# Thread: integration of multiplication of Gaussian and Lorentzian

1. ## integration of multiplication of Gaussian and Lorentzian

I need to evaluate very generally the following integration,

$\int_{-\infty}^{\infty}\frac{1}{x^{2}+a^{2}}e^{-{\frac{(x-x_{0})^{2}}{2\sigma^{2}}}}\mathrm{d}x$

Is there analytic expression for that? Thanks,

2. Originally Posted by bsmile
I need to evaluate very generally the following integration,

$\int_{-\infty}^{\infty}\frac{1}{x^{2}+a^{2}}e^{-{\frac{(x-x_{0})^{2}}{2\sigma^{2}}}}\mathrm{d}x$

Is there analytic expression for that? Thanks,
Well WolframAlpha does not know what it is.

CB

3. Mathematica does not give a solution, which well explains that a regular expression does not exist so far, but we are doing research, right? Calling for mathematicians to share their bright minds!

4. Originally Posted by bsmile
Mathematica does not give a solution, which well explains that a regular expression does not exist so far, but we are doing research, right? Calling for mathematicians to share their bright minds!
Since there is an algorithm for doing integrals (Risch algorithm) that modern software does not return a closed for for an integral generally means that a closed for does not exist in terms of elementary functions.

CB

5. Originally Posted by bsmile
Mathematica does not give a solution, which well explains that a regular expression does not exist so far, but we are doing research, right? Calling for mathematicians to share their bright minds!
Quite right. What was the Captain thinking .....?

In fact a solution does exist: There is a special function called the Fantastic F-function of the Second Kind that's exactly the answer to your problem. The properties of this function are left for you to explore as I don't think much literature on it exists at the moment.

(The Fantastic F-function of the First Kind was suggested to someone quite a few years ago now as the answer to an unrelated problem. No doubt a function of the Third Kind will be suggested in the future to someone else).

6. Originally Posted by mr fantastic
Quite right. What was the Captain thinking .....?

In fact a solution does exist: There is a special function called the Fantastic F-function of the Second Kind that's exactly the answer to your problem. The properties of this function are left for you to explore as I don't think much literature on it exists at the moment.

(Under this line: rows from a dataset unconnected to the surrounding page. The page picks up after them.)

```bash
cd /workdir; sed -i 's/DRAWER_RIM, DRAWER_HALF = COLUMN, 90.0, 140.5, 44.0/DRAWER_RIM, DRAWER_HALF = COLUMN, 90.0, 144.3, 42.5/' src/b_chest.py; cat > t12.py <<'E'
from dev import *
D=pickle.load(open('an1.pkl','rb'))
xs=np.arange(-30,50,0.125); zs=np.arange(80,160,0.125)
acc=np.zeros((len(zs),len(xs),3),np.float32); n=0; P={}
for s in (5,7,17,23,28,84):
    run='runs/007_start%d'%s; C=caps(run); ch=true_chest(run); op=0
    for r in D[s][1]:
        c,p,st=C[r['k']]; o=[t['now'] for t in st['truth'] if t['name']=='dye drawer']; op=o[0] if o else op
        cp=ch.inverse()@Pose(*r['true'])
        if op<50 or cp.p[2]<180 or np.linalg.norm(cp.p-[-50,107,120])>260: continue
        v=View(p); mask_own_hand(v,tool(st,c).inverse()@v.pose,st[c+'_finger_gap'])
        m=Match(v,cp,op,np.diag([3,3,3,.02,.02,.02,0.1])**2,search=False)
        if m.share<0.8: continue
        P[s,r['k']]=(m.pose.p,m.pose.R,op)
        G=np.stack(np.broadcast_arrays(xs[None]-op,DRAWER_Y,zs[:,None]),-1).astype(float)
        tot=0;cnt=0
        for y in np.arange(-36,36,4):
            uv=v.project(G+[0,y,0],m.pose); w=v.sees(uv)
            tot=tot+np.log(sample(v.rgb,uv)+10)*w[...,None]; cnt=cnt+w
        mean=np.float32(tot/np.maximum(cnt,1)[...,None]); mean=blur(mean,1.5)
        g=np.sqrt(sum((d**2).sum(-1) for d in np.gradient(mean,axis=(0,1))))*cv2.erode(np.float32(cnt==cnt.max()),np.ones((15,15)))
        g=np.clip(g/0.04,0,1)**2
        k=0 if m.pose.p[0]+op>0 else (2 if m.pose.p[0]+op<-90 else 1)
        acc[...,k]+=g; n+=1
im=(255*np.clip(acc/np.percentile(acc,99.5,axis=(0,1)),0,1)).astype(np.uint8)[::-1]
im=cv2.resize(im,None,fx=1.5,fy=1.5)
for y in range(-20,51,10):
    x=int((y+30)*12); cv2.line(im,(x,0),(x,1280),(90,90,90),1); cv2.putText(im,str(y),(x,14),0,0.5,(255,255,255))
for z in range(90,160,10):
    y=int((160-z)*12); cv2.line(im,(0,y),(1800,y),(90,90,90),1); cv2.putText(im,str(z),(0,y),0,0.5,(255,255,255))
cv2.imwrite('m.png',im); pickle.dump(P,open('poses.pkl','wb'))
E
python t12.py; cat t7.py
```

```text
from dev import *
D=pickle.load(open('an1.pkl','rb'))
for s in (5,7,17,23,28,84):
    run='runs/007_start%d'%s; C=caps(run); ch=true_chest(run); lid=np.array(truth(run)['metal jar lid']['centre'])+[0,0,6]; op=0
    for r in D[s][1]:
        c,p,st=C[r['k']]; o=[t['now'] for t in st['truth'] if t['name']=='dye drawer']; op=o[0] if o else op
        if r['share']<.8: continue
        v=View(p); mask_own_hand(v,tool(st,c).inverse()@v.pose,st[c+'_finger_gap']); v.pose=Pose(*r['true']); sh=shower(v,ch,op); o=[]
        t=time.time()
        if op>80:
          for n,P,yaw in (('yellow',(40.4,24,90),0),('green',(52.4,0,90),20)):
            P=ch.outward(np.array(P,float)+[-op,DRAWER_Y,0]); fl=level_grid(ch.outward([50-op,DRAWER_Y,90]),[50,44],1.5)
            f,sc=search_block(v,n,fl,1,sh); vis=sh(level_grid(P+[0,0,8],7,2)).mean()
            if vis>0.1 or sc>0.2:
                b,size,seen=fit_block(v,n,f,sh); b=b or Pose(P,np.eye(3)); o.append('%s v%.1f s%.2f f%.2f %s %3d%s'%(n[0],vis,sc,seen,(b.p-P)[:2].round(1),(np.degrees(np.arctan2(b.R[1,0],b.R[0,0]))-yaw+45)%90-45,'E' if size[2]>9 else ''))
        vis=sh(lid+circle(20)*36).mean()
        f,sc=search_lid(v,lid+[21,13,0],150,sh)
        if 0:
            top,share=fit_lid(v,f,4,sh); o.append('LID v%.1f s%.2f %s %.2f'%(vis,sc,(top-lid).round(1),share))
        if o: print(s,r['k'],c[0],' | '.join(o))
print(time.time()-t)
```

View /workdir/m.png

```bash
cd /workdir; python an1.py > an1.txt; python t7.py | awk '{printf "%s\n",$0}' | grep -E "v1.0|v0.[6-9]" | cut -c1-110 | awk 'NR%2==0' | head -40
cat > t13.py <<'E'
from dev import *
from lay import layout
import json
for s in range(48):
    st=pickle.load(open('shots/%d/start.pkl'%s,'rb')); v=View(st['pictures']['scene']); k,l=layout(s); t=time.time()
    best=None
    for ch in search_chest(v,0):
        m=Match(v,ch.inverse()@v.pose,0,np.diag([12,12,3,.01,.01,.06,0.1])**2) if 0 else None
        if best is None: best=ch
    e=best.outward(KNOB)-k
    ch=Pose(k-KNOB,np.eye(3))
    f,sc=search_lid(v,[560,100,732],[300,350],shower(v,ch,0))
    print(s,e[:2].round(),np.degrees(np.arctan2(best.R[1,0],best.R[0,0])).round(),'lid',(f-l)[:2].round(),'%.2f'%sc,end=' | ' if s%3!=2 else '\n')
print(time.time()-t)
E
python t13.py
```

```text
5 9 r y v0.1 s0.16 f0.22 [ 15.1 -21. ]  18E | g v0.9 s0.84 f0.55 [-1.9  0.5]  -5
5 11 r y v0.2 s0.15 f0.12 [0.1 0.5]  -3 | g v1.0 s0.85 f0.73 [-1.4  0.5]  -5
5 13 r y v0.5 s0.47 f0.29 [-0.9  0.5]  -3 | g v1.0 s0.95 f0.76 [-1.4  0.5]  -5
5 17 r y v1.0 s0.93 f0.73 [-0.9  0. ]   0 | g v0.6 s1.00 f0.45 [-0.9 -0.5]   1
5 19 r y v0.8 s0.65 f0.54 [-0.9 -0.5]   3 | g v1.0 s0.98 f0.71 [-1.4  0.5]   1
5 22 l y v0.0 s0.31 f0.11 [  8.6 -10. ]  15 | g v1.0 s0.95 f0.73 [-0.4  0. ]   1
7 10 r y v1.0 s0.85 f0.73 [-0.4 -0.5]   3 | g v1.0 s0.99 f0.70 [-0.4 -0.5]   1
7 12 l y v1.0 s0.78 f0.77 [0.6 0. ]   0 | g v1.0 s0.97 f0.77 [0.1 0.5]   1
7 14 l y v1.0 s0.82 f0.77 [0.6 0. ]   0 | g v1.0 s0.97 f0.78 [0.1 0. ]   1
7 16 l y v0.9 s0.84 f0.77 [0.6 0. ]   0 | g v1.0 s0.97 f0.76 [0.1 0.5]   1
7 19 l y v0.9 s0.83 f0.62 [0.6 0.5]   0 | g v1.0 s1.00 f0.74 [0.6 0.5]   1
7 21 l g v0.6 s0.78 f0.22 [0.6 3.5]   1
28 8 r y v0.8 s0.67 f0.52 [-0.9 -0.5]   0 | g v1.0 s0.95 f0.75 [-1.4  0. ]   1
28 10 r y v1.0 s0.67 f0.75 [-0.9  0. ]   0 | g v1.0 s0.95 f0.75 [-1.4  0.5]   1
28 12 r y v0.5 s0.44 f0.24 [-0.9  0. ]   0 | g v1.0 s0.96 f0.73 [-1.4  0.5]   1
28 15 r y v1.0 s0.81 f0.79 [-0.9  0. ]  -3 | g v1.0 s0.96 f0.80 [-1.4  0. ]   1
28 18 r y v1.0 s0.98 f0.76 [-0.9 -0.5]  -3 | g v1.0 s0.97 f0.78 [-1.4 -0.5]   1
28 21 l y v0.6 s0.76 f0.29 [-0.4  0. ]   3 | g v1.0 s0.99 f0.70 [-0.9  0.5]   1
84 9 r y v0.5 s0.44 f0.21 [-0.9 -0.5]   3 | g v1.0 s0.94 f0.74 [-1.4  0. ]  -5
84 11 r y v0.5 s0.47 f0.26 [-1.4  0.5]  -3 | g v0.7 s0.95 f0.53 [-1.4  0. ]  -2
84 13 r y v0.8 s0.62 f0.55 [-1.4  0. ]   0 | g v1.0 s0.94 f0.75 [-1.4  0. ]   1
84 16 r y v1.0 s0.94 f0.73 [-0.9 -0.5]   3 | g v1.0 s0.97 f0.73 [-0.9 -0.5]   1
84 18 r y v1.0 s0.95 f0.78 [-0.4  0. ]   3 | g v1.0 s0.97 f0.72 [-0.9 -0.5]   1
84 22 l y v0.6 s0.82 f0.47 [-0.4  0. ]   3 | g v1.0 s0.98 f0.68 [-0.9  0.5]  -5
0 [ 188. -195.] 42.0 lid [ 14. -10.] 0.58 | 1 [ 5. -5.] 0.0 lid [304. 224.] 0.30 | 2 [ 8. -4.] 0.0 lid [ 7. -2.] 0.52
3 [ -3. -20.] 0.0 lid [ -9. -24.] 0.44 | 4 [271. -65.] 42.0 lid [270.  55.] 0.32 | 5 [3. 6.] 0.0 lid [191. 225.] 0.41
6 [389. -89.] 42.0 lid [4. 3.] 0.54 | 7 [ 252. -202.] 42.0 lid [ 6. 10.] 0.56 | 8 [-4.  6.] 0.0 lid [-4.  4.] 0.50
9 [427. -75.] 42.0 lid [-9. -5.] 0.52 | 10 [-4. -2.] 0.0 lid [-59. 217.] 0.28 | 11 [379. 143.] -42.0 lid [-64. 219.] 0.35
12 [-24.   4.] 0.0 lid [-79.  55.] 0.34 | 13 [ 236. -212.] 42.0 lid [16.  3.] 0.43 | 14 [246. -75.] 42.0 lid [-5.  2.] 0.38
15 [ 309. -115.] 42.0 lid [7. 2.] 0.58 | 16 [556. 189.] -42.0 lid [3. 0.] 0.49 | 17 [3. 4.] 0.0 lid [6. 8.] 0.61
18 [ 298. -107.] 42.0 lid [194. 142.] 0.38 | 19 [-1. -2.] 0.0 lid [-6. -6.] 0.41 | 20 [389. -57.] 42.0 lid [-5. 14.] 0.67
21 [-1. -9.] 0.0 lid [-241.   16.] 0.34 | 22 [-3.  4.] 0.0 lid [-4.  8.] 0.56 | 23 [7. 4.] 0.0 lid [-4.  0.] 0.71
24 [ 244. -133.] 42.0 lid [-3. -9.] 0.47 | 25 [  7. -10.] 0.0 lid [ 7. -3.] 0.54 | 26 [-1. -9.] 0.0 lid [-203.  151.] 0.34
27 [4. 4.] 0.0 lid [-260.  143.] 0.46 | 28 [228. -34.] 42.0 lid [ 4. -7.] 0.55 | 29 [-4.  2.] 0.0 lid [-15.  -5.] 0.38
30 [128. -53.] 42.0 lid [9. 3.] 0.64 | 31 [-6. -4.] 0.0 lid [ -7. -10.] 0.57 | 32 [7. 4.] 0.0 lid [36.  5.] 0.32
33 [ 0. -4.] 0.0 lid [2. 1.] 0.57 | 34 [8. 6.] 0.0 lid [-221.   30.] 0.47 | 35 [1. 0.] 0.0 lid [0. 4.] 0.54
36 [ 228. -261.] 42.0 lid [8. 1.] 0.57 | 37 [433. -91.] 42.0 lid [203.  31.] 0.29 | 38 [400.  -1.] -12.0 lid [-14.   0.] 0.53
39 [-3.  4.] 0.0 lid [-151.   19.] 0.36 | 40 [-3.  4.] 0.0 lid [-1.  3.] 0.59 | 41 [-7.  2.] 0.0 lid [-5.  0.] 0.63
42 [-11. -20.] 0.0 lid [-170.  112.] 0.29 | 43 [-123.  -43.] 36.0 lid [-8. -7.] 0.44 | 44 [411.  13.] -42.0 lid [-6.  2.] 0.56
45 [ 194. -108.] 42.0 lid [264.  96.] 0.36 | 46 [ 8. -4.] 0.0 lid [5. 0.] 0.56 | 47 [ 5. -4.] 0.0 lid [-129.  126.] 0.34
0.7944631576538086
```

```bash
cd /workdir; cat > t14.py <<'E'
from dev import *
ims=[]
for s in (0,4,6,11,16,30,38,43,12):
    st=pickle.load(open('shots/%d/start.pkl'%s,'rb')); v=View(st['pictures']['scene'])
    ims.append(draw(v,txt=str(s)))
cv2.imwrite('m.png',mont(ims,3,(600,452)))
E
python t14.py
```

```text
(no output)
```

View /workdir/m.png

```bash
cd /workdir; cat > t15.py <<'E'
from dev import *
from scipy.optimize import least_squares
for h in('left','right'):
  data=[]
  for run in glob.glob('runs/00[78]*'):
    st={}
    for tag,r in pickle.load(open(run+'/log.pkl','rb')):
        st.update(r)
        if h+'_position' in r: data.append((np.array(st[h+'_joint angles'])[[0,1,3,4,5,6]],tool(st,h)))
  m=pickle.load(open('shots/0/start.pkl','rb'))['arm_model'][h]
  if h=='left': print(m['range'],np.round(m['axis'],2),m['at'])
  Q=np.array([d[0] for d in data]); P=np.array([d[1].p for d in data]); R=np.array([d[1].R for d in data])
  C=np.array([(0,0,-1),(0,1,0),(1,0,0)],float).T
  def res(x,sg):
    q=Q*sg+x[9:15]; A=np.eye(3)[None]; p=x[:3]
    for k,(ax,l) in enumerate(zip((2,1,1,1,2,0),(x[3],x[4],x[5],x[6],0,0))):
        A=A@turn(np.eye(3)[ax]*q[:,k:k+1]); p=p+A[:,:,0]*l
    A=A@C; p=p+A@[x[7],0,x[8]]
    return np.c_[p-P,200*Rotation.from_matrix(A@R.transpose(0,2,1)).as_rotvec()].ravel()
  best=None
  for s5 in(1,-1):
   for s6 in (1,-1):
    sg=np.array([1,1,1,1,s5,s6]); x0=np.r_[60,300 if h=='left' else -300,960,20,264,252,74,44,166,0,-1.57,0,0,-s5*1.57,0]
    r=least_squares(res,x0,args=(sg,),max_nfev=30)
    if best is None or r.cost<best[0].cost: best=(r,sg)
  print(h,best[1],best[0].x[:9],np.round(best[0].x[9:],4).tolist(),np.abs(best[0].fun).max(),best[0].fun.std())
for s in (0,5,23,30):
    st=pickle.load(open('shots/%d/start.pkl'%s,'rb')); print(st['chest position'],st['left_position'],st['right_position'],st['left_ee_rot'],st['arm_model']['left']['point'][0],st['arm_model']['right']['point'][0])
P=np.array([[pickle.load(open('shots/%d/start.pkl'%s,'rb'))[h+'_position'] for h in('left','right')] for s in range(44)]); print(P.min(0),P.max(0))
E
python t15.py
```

(The Fantastic F-function of the First Kind was suggested to someone quite a few years ago now as the answer to an unrelated problem. No doubt a function of the Third Kind will be suggested in the future to someone else).
You are joking, right?! I am desperately looking for a closed form solution for that integral to save cpu time, and was glad to see the strange F-function, but a second thought realizes that it does not exist at the time being ....

Originally Posted by CaptainBlack
Since there is an algorithm for doing integrals (Risch algorithm) that modern software does not return a closed for for an integral generally means that a closed for does not exist in terms of elementary functions.

CB

Seems there are really very good mathematicians on this forum, , thanks for letting me know the Risch algorithm ...

7. Originally Posted by bsmile
You are joking, right?! I am desperately looking for a closed form solution for that integral to save cpu time, and was glad to see the strange F-function, but a second thought realizes that it does not exist at the time being ....
Necessity is the mother of invention (of non-elementary functions).